Подтверждение тому, насколько ущемляло гордость Бисмарка богатство англичан, дает нам «Оксфордский словарь национальной биографии». Я приведу лишь одну выдержку:
...
«Уильям Гарри Вейн, 1-й герцог Кливленда (1766–1842)… оставил в наследство почти 1 миллион фунтов стерлингов, помимо огромных имений, около 1 250 000 фунтов стерлингов в консолях [10] и столового серебра и драгоценностей на 1 миллион фунтов стерлингов»74.
Если принять за основу обменный курс 1871 года в соотношении 1 фунт стерлингов = 6,72 талера, то реализуемое состояние герцога Кливленда, без стоимости земли, оценивалось в 3 250 000 фунтов стерлингов, или 21 840 000 талеров75. При трех процентах годовых герцог имел бы доход в 37 500 фунтов стерлингов, или 252 000 талеров, в год только на первоклассных ценных бумагах (консолях). Когда Бисмарк в 1851 году стал прусским делегатом в бундесрате, он получал в год 21 000 талеров76. Таким образом, ежегодный доход герцога Кливленда в двадцать раз превышал заработок самого высокооплачиваемого прусского госслужащего середины XIX века. Двадцатидвухлетний деревенский сквайр, ослепленный богатством англичан, должен был влезать в несусветные долги, чтобы достойно принимать у себя семейство герцога. Неудивительно, что в октябре 1836 года ему пришла в голову бредовая идея наложить на себя руки.

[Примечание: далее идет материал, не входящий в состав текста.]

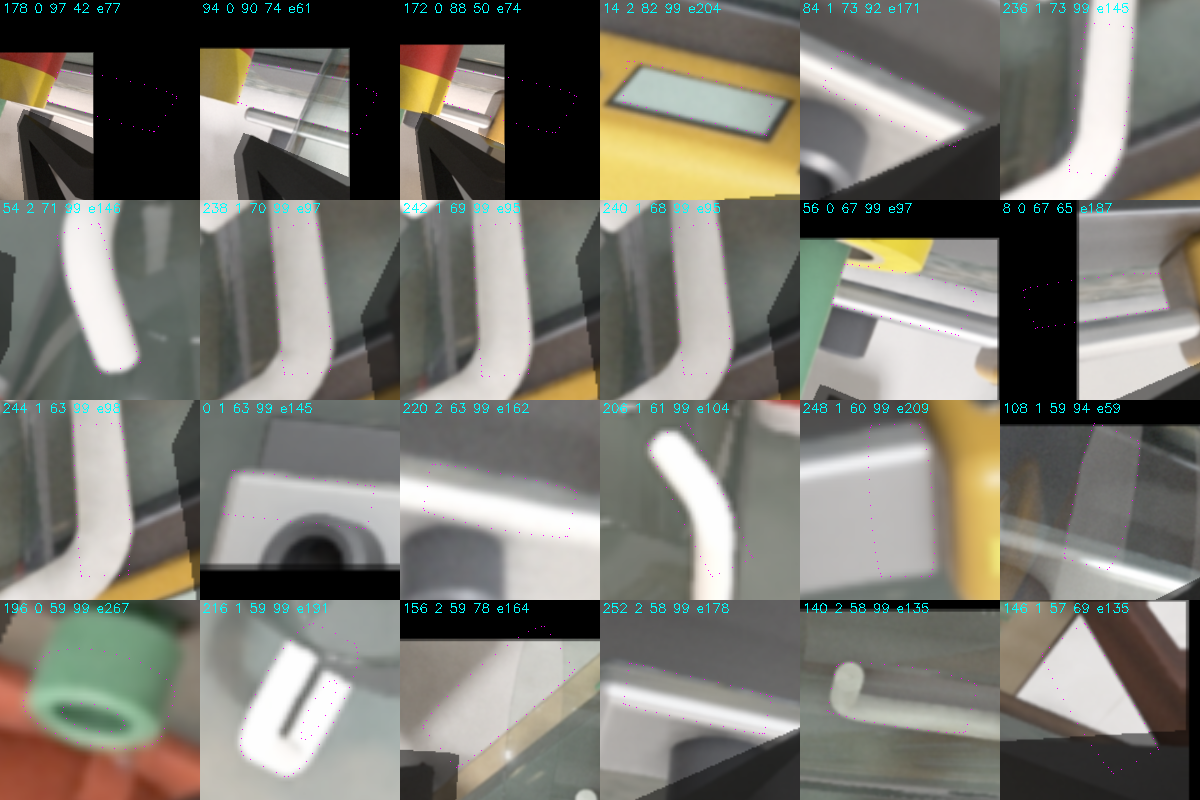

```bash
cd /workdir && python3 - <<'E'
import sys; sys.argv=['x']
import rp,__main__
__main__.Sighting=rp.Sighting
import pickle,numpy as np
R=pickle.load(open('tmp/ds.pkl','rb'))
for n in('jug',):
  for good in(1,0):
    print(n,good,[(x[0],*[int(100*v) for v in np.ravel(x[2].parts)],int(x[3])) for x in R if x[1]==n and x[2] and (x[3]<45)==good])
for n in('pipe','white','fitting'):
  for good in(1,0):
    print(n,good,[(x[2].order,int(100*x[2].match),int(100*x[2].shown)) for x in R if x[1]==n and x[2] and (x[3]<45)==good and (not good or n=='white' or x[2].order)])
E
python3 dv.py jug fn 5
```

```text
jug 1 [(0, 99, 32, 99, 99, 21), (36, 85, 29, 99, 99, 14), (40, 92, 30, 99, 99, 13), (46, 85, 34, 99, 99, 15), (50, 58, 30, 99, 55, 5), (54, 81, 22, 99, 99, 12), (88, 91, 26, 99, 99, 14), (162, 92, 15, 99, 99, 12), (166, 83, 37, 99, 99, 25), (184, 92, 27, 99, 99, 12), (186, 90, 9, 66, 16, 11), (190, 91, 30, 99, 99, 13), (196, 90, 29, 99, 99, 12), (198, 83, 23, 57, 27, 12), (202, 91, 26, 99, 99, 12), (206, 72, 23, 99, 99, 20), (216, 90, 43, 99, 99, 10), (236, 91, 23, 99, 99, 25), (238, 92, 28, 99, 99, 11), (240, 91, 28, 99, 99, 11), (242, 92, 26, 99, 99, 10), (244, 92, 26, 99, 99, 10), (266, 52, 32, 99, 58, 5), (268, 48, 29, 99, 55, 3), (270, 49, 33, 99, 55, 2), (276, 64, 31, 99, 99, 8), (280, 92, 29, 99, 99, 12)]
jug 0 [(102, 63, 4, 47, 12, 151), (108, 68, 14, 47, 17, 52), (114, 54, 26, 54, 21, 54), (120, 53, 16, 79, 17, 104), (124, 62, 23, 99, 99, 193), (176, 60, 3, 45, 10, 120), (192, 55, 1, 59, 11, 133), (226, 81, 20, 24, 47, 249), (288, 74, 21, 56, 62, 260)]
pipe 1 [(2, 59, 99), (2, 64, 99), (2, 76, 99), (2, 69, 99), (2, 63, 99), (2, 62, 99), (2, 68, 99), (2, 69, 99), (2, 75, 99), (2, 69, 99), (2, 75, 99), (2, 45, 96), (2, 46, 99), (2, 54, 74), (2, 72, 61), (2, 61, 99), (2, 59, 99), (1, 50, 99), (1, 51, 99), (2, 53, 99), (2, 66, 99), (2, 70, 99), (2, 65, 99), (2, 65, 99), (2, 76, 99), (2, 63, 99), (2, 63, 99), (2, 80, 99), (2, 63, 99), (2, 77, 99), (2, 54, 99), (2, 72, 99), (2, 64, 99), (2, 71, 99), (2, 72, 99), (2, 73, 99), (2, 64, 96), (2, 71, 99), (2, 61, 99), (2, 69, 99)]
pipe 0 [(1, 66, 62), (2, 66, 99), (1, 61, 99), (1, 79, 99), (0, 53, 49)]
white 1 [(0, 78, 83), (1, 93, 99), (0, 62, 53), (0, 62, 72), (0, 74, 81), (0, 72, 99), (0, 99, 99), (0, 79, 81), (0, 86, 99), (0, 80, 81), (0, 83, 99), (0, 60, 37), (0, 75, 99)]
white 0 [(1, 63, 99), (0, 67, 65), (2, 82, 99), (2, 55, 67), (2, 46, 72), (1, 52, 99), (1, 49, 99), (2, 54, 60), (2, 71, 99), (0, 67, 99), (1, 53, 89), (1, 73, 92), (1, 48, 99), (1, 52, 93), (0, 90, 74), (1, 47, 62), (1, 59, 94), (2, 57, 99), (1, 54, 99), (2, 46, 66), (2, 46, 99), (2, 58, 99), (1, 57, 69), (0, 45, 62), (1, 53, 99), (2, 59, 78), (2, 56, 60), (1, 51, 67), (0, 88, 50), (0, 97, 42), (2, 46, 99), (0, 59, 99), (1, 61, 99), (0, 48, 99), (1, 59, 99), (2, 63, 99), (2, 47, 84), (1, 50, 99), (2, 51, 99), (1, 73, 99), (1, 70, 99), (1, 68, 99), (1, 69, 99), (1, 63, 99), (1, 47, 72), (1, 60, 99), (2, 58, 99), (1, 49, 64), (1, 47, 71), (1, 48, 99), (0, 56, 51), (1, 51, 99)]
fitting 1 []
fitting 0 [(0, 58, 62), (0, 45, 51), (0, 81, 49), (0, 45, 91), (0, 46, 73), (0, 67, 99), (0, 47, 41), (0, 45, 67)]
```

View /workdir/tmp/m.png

Бисмарк поостыл только к июлю следующего года, написав брату, что в нем «снова запылало пламя любви». На этот раз разожгла его Изабелла Лоррейн-Смит, еще одна очаровательная англичанка, «блондинка неописуемой красоты»77. Как и летом прошлого года, начались обеды с шампанским, одалживание денег, прогулы. Снова ему казалось, что он помолвлен. 30 августа 1837 года Бисмарк писал из Франкфурта другу Карлу Фридриху фон Савиньи:
...
«Уже несколько дней я веду здесь семейный образ жизни (это выражение прошу считать сугубо конфиденциальным). (Он попросил Савиньи прислать из Ахена в Женеву парадную форму.) Ты осчастливишь меня своим присутствием на венчании, которое состоится, видимо, в Скарсдейле в Лестершире. Сейчас же говори пока друзьям в Ахене, что я уехал на два месяца домой охотиться»78.